There are a number of occasions when you might not be covered by Section 75, including if:
- The item or service cost exactly £100 or less – Section 75 only covers purchases that cost over £100, so if the item or service you’ve bought is £100 on the nose, you won’t be covered.
- You bought multiple items that add up to more than £100 – The item or service will need to cost over £100 on its own for you to be able to claim.
- Your credit card company is also the retailer – although unlikely, if the product or service you bought were from your credit card company, you won’t be covered.
- You bought something from a third-party seller – If you bought something from somewhere like eBay or Amazon Marketplace, you might not be covered by Section 75.
- The item is still under warranty with the retailer – if you bought a big ticket item that’s still under warranty, you won’t be able to claim under Section 75 as you already have protection in place.
- The purchase was made by a secondary card holder – this is a bit of a grey area, but usually, if the purchase was made by a secondary card holder and the item or service wasn’t for the benefit of the main card holder, you won’t be able to make a claim. For example, if the secondary card holder bought a designer jacket for themselves, you wouldn’t be covered, but if they bought it for the main card holder, they might be.
You also can’t make a claim if you’ve simply changed your mind about your purchase, or if you don’t meet the eligibility criteria we outline above.
How do I make a Section 75 claim?
There are various steps you should follow if you need to make a section 75 claim.
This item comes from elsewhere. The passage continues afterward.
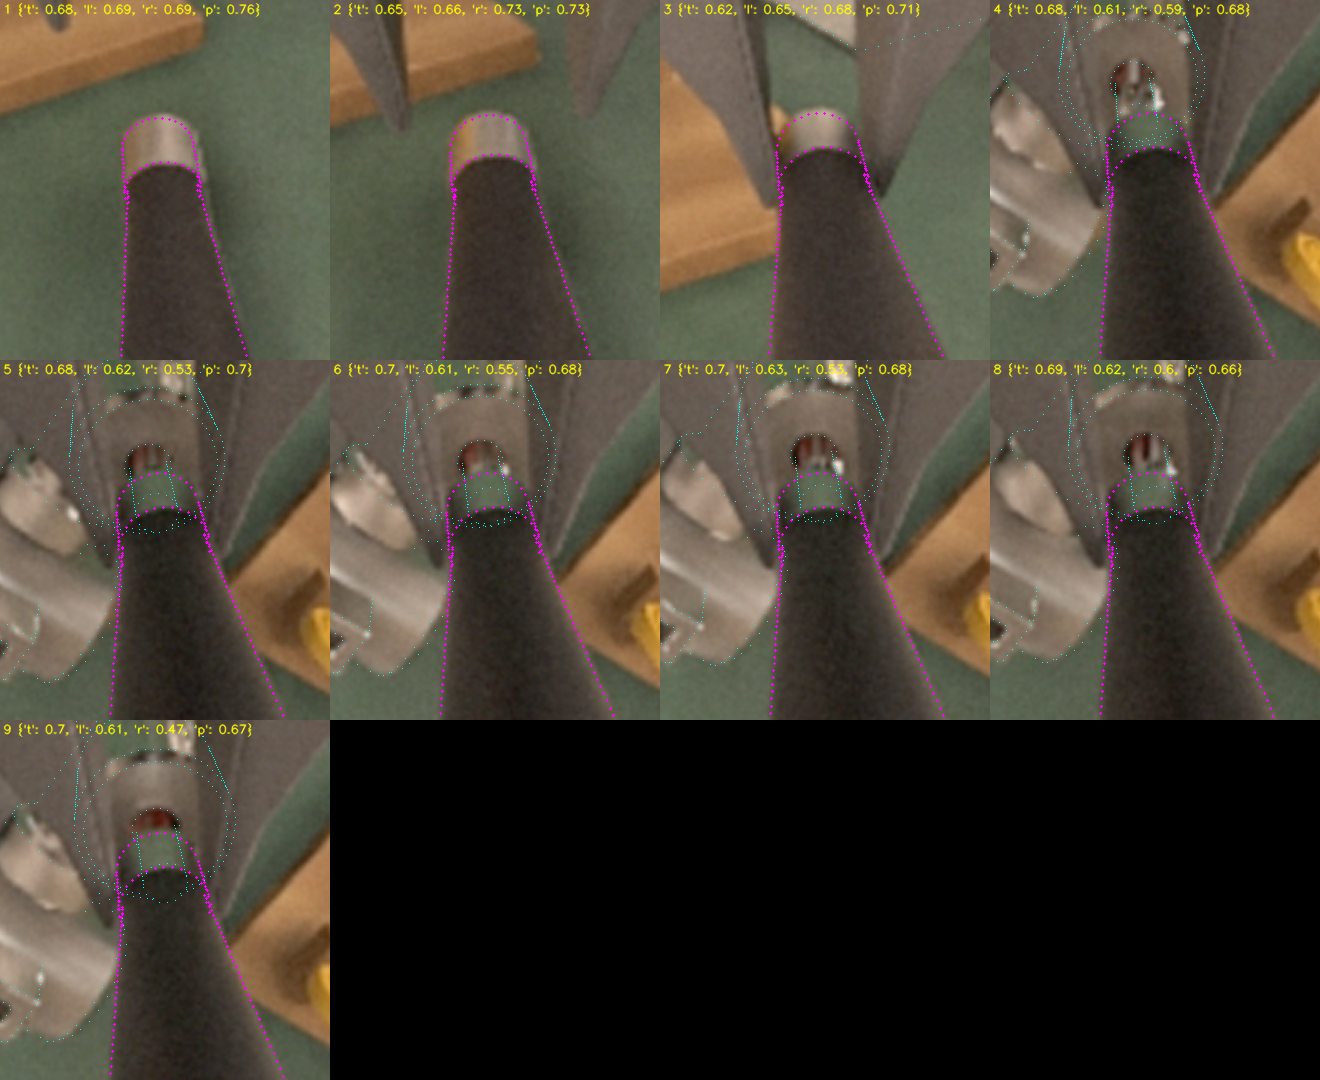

Complain to the retailer first
While Section 75 is designed to protect your money, it can be a lengthy process, so it shouldn’t be your first route to getting your money back. In many cases, you might find that the retailer is willing to give you a refund, so you should always file a complaint with them first.
Section 75 outlines that both the retailer and your credit card company are jointly liable for anything that’s gone wrong, so approaching the retailer directly could provide a quicker route to getting your money back.
If the retailer won’t give you a refund, or you weren’t able to complain, for example, if the business has gone bust since your purchase, then you will want to start your claim with your credit card provider.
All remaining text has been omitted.